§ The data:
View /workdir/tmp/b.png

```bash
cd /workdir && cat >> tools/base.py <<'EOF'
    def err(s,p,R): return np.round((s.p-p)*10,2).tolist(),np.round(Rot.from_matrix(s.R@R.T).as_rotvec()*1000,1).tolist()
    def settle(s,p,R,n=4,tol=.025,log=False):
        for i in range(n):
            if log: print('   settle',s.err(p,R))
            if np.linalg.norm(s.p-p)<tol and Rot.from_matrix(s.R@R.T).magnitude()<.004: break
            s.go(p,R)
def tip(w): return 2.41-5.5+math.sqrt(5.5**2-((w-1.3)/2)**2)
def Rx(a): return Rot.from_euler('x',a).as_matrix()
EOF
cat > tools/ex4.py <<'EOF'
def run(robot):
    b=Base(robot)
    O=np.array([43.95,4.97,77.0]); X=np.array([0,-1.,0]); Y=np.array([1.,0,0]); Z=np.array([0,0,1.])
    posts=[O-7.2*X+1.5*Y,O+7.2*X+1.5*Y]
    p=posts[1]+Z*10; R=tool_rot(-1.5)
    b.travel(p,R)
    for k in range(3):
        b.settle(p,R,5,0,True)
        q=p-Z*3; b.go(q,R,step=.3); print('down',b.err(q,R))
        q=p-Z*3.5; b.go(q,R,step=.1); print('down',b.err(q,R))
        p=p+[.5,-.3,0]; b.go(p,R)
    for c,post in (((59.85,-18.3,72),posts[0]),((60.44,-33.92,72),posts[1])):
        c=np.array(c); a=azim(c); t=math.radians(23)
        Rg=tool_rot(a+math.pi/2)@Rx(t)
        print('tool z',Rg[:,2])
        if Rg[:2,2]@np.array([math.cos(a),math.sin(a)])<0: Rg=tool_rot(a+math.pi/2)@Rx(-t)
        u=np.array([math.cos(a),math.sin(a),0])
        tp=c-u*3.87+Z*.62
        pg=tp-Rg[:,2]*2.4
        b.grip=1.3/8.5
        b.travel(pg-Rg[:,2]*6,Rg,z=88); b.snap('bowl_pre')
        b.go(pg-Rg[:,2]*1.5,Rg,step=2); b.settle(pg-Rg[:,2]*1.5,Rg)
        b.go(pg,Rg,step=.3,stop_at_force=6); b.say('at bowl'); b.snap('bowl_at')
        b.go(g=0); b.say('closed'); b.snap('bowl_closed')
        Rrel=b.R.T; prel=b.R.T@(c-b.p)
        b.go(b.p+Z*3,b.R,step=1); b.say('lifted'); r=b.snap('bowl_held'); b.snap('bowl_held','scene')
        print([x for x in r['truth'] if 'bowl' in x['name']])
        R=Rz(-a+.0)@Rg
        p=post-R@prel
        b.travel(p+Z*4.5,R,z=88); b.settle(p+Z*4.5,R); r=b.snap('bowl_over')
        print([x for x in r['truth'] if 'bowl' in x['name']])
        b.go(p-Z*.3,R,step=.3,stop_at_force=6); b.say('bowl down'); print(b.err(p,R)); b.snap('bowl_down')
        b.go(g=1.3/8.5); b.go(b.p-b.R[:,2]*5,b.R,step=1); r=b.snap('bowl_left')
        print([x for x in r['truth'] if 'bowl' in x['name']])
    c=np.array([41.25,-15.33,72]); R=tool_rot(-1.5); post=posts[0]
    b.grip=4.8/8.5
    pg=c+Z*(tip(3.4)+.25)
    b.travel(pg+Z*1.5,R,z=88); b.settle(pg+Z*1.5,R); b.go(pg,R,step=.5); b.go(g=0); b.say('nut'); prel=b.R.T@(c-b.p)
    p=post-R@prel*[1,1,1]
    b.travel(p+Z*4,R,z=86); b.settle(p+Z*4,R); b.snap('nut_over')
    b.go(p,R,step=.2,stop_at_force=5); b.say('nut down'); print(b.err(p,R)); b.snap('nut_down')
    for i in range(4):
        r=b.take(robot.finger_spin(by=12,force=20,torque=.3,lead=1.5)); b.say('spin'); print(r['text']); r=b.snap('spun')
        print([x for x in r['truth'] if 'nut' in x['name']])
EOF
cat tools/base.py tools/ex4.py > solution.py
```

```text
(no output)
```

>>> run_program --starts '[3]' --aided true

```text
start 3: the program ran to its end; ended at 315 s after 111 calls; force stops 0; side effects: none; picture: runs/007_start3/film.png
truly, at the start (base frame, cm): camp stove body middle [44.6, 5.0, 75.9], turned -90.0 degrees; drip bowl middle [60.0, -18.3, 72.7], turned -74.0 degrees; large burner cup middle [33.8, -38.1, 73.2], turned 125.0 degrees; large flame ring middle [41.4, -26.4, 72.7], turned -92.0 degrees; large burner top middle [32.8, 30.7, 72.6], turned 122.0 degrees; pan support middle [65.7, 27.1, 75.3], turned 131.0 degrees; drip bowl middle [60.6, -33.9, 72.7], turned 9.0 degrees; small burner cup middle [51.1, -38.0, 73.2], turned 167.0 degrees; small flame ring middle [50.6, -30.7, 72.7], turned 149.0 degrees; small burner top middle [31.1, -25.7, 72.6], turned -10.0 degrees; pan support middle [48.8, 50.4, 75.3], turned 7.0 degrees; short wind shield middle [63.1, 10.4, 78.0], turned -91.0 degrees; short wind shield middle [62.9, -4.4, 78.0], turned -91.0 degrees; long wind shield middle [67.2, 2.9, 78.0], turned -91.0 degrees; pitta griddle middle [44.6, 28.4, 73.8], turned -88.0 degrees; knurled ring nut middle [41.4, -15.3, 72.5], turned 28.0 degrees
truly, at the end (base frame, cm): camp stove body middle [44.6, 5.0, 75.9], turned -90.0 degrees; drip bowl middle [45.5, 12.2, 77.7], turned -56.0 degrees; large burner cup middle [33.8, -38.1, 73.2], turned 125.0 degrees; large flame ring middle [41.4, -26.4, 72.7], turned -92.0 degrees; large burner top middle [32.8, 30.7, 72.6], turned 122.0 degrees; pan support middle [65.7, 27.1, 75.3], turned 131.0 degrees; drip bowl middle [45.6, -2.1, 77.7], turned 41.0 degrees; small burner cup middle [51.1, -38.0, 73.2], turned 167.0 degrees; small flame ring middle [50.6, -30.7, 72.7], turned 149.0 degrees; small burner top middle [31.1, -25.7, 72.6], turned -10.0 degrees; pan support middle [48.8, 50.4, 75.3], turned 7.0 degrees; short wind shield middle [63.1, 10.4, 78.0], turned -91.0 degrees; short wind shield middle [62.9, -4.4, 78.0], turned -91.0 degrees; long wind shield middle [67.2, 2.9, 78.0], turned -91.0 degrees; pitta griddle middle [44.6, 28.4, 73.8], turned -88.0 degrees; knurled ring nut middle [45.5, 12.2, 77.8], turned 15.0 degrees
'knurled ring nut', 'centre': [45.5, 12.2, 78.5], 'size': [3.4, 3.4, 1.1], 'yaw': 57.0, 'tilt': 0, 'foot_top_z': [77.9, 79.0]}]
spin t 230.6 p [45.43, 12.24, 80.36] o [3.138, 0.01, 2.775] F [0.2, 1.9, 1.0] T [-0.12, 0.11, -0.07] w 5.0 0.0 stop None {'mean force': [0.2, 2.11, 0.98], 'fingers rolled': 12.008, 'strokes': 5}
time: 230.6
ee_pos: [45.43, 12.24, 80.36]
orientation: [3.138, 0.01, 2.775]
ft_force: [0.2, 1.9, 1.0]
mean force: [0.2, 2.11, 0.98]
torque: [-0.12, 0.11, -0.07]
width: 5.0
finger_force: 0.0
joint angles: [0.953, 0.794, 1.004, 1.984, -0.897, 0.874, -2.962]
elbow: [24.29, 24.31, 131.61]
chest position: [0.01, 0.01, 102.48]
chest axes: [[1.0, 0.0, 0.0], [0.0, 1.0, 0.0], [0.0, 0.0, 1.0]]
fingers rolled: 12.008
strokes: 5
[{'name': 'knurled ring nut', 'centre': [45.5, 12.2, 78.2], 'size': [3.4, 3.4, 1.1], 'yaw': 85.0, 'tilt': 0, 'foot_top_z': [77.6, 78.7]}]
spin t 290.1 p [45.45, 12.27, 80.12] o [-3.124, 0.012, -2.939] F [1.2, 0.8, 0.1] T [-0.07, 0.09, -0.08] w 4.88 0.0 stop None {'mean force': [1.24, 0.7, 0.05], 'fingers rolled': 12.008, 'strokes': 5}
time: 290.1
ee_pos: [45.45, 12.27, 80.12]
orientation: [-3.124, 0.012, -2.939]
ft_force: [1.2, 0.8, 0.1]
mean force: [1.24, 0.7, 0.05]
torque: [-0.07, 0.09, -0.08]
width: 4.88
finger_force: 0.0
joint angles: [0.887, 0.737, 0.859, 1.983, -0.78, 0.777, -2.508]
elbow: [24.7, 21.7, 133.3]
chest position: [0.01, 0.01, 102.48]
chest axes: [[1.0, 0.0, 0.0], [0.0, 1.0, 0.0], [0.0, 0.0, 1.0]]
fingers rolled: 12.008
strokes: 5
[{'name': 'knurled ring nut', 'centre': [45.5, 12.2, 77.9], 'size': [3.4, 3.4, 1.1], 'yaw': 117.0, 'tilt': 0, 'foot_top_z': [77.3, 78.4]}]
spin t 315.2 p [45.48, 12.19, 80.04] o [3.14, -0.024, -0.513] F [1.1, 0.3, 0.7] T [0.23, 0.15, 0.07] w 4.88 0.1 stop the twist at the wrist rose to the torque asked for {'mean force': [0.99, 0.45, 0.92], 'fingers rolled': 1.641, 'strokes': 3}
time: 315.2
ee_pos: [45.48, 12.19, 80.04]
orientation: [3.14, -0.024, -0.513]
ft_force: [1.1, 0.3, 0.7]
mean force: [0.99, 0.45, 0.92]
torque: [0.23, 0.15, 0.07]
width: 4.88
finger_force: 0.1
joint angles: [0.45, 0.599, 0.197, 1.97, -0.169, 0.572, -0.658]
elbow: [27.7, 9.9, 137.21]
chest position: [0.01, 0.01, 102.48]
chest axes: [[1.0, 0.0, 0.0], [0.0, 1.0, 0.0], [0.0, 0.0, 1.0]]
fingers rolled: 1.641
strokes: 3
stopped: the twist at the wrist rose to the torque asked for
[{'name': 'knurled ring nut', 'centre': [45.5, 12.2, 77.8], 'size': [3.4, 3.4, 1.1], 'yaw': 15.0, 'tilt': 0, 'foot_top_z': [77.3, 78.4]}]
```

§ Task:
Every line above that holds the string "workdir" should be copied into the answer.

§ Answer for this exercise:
View /workdir/tmp/b.png
cd /workdir && cat >> tools/base.py <<'EOF'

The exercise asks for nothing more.